In 2008, that year when the country was thrown into a dark abyss, Julius Malema emerged as a hero of a faction that was hell-bent on utilising any means necessary to remove what it deemed a problem in the ANC. In fact, at one particular event attended by ANC and YL leaders and members, Julius Malema had this to say: “The problem in this country is Thabo Mbeki and his people”. By this, Malema meant that the then president of the Republic of South Africa, Mr Mbeki, and his administration, was the cause of the problems that the country was facing, socio-economical and otherwise. Malema, as a leader of the ANCYL, led a vicious campaign to unseat a constitutionally elected president, using very uncomradedly methods that ought to leave a bitter taste in the mouths of authentic patriots. Interestingly, at this point, the zenith of his vulgarism, Malema was not seen to be ill-disciplined or reckless. He was defined as a militant young person who spoke truth to power. We all clapped hands when he spoke, whether or not he was vividly insulting elders. Archbishop Desmond Tutu once said: “When you are neutral in situations of injustice, you have chosen the side of the oppressor”. This statement is most apt in capturing the response of our society to Malema’s behaviour. We either justified his actions as being those of “a radical young person” or we simply dismissed him with a shrug, never analysing the implications of our apathetic reaction to his uncouth behaviour.

Today, Malema is walking in the valley of the shadow of is political death. He is facing an expulsion from his political home, an organisation that he has dedicated years of his life to, an organisation that he poignantly calls “my home”. And like a lamb to the slaughter, he knows that the end is nigh. Many people are sitting comfortably in their corners with smirks on their faces, saying, “He is ill-disciplined and he must go!!” Few are using this opportunity to reflect upon THEIR role in Malema’s demise, which they do not realise has implications beyond the settling of political vendettas. The implications will be felt especially by the Black majority, to which Malema appealed.

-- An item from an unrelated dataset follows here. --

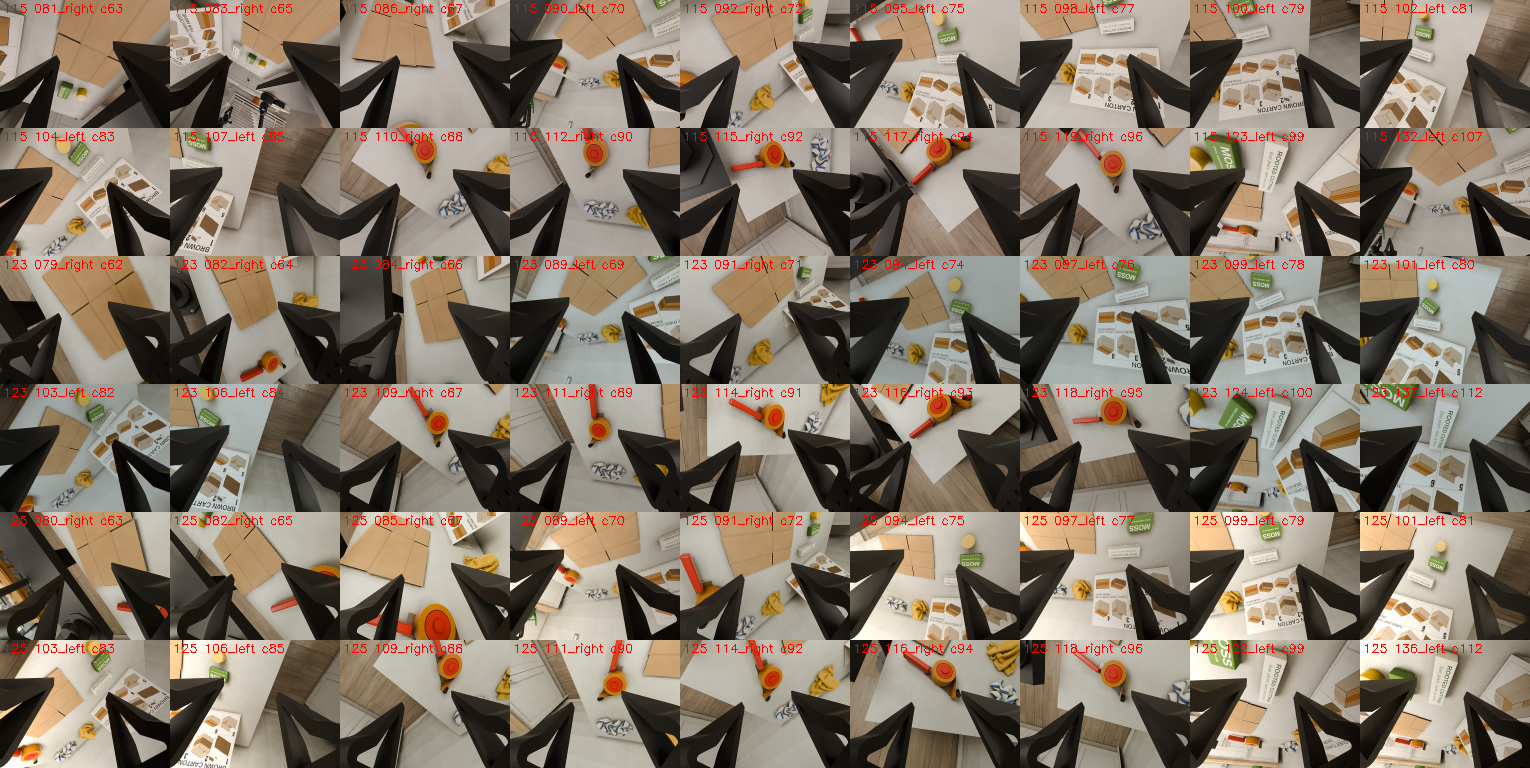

It cannot be debated that under him, the ANCYL re-introduced the one issue that this country has perfected the art of ostracising from political discourse: the race question. At a time when the collective soporification of our people was threatening to render them in a permanent state of defeatism, the ANCYL, under Malema, came out with guns blazing, guns pointed at the enemy: the system that survives on the subjugation of Black people, the system that has not only institutionalised, but has also constitutionalised Afrophobia. The rapture that was created by the ANCYL under Malema was necessary, because it forced all of us to re-introspect our location within an Azania that cunningly buries truths in favour of one-way reconciliatory approaches to solving urgent matters. That rapture is the reason for the slow build-up of confidence that is evident in a people who had almost forgotten that they have a place in this anti-Black world.

Indeed, Malema is not innocent in all this. But NONE of us is. We must, as a people, synthesise the causes and ramifications of this occurring disaster. It is our responsibility to put an end to convenient politicking, which is rapidly manifesting in the Afrikan continent. As a people, whether as activists or as the general populace, we must begin to condemn ill-discipline in its elementary stages, whether or not it benefits our objectives. Because ill=discipline FOR us soon becomes ill-discipline AGAINST us, the result of our failure to address it in its infancy is that at some point, it is going to threaten revolutionary gains.

Student organisations, as factories where future leaders are manufactures, must lead the revolution of the annihilation of ill-discipline. It begins with fighting against SRC corruption and misappropriation of resources. It begins with ceasing the culture of electing leaders on the basis of popularity as opposed to electing them on the basis of capacity to deliver. But more than that, it begins with all of us standing united in the struggle for Socialism, which is a quest for the cleansing of a society that we want our own children to grow up in. We cannot continue to let problems manifest and only at the height of their development, want to react to them.  In Sesotho we say: THUPA E KOJOA E SALE METSI.